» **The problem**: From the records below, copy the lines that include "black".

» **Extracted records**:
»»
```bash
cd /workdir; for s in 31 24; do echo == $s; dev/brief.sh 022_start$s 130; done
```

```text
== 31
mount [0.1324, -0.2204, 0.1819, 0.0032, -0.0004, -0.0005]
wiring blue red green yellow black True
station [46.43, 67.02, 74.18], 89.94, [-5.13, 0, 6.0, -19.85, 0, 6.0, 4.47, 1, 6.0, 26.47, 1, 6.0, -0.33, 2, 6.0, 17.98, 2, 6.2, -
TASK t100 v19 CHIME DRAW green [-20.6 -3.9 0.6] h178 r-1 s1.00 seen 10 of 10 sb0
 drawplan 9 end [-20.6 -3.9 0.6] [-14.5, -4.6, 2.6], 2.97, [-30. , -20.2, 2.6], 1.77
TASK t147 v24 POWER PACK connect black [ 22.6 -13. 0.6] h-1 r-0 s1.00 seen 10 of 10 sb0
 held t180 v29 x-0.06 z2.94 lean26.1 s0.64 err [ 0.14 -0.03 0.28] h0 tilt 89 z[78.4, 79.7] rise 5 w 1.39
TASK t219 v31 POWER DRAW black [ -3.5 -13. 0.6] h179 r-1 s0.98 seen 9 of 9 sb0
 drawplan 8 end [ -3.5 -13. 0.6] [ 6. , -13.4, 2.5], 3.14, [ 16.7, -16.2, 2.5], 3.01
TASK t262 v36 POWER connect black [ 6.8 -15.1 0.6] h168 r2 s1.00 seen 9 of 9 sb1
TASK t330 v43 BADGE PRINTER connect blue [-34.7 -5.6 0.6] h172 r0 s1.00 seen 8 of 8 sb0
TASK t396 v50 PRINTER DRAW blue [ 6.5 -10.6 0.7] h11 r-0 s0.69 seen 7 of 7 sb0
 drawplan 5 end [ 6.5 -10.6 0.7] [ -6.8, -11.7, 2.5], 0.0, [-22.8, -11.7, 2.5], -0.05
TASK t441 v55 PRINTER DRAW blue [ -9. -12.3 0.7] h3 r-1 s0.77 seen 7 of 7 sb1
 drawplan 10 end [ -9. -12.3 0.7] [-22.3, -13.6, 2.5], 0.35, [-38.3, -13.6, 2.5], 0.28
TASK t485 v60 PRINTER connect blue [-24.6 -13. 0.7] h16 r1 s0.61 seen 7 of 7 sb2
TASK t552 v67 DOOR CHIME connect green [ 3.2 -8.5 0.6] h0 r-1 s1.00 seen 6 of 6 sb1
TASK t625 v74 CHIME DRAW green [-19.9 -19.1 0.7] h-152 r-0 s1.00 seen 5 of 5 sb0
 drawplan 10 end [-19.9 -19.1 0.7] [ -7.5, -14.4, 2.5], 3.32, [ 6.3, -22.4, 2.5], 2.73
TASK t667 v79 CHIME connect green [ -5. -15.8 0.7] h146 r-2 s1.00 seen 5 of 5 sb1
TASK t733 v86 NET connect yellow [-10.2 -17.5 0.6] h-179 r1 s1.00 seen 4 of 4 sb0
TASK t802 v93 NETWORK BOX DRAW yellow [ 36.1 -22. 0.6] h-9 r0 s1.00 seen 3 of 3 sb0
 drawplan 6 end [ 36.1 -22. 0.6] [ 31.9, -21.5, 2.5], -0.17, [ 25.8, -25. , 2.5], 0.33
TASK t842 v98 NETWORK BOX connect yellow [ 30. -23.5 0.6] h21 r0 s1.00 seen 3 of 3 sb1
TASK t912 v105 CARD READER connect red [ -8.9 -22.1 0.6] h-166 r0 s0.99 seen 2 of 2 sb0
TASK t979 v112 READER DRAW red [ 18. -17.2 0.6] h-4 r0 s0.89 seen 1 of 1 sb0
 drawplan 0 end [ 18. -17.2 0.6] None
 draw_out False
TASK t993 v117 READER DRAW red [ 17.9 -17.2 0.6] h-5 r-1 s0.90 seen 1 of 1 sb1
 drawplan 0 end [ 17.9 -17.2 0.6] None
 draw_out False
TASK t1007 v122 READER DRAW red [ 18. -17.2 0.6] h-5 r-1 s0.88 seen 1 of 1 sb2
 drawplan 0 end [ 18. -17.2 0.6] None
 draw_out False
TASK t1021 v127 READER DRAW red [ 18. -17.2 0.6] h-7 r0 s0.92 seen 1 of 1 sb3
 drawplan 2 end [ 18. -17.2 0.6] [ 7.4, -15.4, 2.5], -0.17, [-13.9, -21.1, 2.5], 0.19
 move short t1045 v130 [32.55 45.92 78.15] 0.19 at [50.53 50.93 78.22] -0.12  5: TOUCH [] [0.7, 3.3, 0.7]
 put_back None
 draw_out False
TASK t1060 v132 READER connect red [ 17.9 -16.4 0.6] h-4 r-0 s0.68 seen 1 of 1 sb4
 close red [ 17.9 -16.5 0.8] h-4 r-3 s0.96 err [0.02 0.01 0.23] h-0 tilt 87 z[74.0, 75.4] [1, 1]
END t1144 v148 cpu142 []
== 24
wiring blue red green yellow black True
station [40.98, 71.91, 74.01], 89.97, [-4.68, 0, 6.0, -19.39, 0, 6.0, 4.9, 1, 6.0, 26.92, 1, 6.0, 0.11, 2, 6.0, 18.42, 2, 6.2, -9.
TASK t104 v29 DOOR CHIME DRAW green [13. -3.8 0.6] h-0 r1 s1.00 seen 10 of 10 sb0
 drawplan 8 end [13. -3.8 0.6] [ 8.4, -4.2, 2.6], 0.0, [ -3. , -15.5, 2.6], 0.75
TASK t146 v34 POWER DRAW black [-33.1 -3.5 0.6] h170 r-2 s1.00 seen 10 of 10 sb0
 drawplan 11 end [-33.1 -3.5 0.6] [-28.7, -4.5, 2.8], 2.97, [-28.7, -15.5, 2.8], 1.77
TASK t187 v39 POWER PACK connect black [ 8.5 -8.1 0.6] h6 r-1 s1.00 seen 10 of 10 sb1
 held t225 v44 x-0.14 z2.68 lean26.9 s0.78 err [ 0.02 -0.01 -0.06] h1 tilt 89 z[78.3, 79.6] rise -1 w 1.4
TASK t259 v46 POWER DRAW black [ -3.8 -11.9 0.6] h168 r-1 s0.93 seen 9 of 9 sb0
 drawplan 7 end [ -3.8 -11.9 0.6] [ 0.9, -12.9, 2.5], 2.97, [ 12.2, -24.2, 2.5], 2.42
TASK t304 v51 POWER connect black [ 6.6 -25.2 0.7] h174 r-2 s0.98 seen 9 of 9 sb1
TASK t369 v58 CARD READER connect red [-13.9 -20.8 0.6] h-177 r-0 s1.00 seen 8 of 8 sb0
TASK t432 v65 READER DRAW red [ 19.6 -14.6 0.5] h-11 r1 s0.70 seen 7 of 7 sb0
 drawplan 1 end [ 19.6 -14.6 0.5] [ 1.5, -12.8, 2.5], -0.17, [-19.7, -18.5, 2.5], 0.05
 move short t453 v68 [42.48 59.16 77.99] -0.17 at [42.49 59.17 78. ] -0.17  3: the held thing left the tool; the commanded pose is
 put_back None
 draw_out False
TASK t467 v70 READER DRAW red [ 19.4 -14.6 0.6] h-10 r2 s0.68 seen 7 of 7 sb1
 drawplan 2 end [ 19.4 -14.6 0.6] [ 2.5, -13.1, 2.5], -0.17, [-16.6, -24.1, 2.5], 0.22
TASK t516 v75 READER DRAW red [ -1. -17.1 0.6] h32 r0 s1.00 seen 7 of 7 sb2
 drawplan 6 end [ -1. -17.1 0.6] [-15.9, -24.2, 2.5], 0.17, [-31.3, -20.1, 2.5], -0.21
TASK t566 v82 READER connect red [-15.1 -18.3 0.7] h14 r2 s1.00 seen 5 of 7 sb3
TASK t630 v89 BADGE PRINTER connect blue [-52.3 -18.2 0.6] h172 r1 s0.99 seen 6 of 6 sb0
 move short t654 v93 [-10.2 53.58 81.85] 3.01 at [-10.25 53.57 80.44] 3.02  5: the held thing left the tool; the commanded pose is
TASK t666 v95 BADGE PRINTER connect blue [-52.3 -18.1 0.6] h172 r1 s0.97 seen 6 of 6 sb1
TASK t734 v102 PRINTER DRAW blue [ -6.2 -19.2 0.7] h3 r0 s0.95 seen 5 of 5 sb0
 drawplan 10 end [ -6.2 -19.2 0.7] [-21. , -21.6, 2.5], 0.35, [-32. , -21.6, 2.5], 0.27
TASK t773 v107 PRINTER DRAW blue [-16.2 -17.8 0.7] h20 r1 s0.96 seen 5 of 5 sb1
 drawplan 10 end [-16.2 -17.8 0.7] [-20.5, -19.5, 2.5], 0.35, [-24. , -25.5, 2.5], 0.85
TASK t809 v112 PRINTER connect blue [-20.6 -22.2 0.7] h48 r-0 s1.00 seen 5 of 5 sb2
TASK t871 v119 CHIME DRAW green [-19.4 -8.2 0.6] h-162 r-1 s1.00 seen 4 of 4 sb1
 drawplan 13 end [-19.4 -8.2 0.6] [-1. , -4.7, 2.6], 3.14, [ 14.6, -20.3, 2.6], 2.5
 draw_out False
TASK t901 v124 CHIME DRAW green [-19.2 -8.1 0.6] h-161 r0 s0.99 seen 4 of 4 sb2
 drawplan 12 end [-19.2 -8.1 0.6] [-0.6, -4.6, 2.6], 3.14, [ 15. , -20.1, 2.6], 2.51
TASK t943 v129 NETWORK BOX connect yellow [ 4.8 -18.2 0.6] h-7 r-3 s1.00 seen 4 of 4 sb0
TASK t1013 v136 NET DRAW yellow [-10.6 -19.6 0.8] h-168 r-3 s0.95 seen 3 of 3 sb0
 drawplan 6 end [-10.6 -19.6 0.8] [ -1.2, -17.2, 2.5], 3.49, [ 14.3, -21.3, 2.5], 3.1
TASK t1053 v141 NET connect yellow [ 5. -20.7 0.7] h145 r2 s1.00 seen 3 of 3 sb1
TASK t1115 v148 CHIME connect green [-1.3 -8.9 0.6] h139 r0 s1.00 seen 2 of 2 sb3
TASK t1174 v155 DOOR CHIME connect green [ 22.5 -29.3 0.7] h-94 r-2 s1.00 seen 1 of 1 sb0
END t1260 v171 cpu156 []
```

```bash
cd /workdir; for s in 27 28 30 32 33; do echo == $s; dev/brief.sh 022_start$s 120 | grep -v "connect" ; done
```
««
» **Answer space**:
wiring blue red green yellow black True
TASK t147 v24 POWER PACK connect black [ 22.6 -13. 0.6] h-1 r-0 s1.00 seen 10 of 10 sb0
TASK t219 v31 POWER DRAW black [ -3.5 -13. 0.6] h179 r-1 s0.98 seen 9 of 9 sb0
TASK t262 v36 POWER connect black [ 6.8 -15.1 0.6] h168 r2 s1.00 seen 9 of 9 sb1
wiring blue red green yellow black True
TASK t146 v34 POWER DRAW black [-33.1 -3.5 0.6] h170 r-2 s1.00 seen 10 of 10 sb0
TASK t187 v39 POWER PACK connect black [ 8.5 -8.1 0.6] h6 r-1 s1.00 seen 10 of 10 sb1
TASK t259 v46 POWER DRAW black [ -3.8 -11.9 0.6] h168 r-1 s0.93 seen 9 of 9 sb0
TASK t304 v51 POWER connect black [ 6.6 -25.2 0.7] h174 r-2 s0.98 seen 9 of 9 sb1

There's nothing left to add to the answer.